Превозмог, встал, пробираюсь мимо спящих бойцов, и в это время в избу входит полковник.
— Товарищи! Нам нельзя здесь спать. Тут недавно были немецкие танки, и они могут в любую минуту вернуться. Вставайте! — И уже грозным голосом командира прокричал: — Встать! Всем встать!
Я вышел во двор первый, а потом смотрел, как солдаты один за другим покидали избу. Все вялые, помятые, многих пошатывало, и в них нельзя было узнать тех собранных, сжатых, как пружина, людей, которые час назад штурмовали село и выбили из него врагов.
Полковник вышел последним, и я, глянув на его мокрую и чуть приметно парившую гимнастерку, понял: он дал нам полчаса отдыха, стоял у дома и охранял спящих бойцов…
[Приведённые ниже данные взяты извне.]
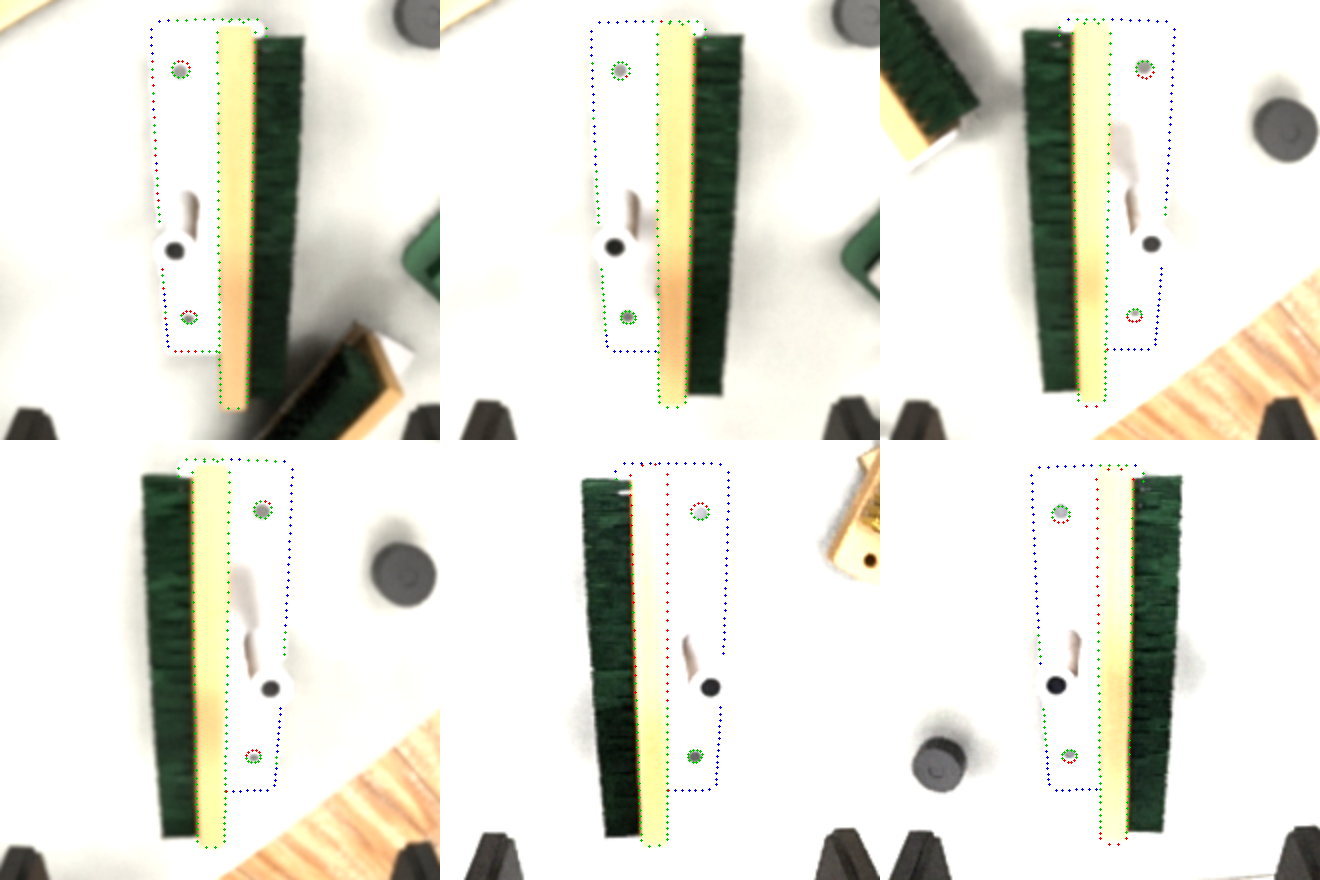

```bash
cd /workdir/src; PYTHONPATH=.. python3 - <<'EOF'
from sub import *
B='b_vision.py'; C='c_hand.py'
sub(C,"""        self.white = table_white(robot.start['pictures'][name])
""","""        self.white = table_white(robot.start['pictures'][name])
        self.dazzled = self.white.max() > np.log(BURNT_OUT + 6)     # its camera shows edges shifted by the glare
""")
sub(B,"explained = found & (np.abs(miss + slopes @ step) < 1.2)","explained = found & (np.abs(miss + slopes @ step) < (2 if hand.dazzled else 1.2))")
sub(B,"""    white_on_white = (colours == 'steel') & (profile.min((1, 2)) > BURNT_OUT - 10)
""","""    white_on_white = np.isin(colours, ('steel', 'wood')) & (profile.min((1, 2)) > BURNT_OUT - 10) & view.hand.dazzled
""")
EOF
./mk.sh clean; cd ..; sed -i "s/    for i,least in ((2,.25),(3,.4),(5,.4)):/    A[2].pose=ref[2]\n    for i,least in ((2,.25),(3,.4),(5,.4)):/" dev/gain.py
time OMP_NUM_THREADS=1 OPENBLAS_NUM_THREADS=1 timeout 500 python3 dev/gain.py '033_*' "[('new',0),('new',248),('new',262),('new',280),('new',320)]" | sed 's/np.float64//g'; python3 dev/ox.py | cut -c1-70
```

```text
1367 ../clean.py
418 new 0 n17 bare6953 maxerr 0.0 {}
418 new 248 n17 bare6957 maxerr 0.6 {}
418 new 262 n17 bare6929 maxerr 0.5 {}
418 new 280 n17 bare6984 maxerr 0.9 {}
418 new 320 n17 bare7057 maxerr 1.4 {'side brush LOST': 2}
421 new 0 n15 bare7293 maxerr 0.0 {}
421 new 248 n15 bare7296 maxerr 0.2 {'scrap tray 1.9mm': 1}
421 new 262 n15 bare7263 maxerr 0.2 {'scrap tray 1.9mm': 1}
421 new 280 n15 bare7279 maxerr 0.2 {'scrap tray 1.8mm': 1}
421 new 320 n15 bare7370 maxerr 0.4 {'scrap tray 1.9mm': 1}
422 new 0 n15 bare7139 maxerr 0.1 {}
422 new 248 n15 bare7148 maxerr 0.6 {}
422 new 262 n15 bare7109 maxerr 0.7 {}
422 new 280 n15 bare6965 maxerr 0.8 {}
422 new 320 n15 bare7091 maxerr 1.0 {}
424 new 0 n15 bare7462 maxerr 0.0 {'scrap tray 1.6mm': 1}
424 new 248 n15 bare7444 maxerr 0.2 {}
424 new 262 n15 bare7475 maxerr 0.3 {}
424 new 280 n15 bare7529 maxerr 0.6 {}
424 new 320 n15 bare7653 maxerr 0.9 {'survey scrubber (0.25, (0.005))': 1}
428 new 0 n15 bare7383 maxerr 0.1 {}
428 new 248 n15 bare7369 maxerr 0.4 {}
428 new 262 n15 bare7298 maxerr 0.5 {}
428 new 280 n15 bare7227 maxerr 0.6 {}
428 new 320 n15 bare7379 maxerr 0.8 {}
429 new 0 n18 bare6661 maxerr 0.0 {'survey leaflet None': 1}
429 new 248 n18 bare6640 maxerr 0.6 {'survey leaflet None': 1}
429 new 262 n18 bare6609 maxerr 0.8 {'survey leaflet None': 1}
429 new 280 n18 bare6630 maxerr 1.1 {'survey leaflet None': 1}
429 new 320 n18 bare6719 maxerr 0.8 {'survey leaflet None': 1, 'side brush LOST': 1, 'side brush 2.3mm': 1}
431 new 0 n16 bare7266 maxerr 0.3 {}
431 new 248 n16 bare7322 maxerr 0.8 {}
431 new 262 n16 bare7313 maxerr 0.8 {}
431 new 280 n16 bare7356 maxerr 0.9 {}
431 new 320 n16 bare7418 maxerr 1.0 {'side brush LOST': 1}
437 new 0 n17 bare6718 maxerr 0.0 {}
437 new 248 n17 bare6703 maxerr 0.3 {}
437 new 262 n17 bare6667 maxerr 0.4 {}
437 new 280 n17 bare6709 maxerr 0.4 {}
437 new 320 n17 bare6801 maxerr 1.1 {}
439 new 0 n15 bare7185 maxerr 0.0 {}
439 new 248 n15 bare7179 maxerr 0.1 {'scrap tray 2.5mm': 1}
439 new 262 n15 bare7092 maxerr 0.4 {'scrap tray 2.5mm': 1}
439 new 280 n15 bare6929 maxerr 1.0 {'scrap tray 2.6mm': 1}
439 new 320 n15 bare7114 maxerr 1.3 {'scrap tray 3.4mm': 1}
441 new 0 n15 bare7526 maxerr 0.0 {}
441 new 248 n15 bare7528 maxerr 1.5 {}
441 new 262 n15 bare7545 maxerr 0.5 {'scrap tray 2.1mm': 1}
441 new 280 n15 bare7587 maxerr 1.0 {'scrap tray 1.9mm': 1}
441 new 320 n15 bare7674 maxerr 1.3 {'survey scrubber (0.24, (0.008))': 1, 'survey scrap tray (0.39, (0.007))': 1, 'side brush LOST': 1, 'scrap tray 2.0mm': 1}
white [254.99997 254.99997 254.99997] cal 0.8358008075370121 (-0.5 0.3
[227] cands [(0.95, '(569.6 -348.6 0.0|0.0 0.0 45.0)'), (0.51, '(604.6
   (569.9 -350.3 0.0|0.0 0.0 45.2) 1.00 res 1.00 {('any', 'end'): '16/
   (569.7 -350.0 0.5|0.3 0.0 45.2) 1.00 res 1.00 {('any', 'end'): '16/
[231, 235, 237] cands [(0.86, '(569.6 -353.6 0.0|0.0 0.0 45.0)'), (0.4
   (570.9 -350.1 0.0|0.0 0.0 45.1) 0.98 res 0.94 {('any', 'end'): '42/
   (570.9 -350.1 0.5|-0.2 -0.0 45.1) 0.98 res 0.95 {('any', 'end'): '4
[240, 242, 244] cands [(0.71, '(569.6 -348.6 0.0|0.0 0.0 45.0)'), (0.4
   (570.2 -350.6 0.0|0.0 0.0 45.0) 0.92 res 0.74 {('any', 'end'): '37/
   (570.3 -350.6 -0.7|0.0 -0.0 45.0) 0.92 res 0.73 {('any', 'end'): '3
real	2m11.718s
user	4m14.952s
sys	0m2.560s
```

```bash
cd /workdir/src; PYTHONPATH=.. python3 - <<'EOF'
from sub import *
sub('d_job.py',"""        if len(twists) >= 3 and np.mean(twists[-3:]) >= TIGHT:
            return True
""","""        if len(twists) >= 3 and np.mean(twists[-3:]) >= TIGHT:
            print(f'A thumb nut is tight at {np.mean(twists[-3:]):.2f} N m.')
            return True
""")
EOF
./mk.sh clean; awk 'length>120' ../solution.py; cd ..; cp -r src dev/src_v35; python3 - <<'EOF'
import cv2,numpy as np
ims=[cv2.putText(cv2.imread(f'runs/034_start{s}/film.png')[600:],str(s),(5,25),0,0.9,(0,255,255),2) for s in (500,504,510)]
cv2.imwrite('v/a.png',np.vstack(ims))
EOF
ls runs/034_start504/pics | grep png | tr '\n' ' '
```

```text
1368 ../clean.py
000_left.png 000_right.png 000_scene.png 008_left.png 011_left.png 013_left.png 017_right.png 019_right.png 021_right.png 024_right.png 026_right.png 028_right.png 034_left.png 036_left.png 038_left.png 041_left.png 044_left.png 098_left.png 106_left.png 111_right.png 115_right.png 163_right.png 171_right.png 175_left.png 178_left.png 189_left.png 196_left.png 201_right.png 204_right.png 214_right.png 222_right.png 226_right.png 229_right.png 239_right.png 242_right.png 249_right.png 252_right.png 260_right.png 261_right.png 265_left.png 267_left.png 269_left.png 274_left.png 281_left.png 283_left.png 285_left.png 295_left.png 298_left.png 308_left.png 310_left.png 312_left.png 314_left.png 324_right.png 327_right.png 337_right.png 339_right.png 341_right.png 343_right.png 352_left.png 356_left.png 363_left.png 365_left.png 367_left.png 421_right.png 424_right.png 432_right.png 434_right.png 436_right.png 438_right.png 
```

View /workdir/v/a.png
Во время атаки Чурмаева ранило в голову. Повязка его под фуражкой уже не так белела, была мокрой, как и все на нем, но все же выделяла его в ночи. Он приказал тут же, у дома, построиться, прошелся вдоль неровного строя, вглядываясь каждому в лицо.
— Немного нас, — сказал он и, поморщившись, дотронулся рукою до повязки. — Немного, но мы бойцы. Боевая единица, и должны сохранить себя как боевую единицу, чтобы бить врага. — Он опять потянулся рукою к повязке, и его лицо дрогнуло от боли. — Мало нас, но мы бойцы, — повторил Чурмаев.
Я стоял рядом, видел его лицо и не знал, что ему больше доставляет боль: то, что мало нас, или его рана.
— Иди, комсорг, замыкающим, — приказал он мне. — А я пойду впереди.
Наша жидкая колонна двинулась, а я отошел на шаг и с жалостью смотрел на проходивших ребят. Не думал, что нас так мало, и боль командира, кажется, передалась мне. Еще когда мы сидели там, в лощине, и Чурмаев держал мою пилотку в руках, нас было человек сорок — пятьдесят. А сейчас я не насчитал и трех десятков.
Под ногами чавкал раскисший чернозем, и мы еле поспевали за командиром. Где-то впереди, видно, в балке, шумела вода. Чурмаев шел на этот шум. Поднялись на взгорок. Ночь была беззвездная, тревожные, набухшие от дождя облака закрывали небо, а Чурмаев вел нас прямо к бурлящему потоку на дне балки. Первым вошел в него, и мы все двинулись за ним. Вода доходила до пояса. Пришлось поднять над головою оружие и вещмешки.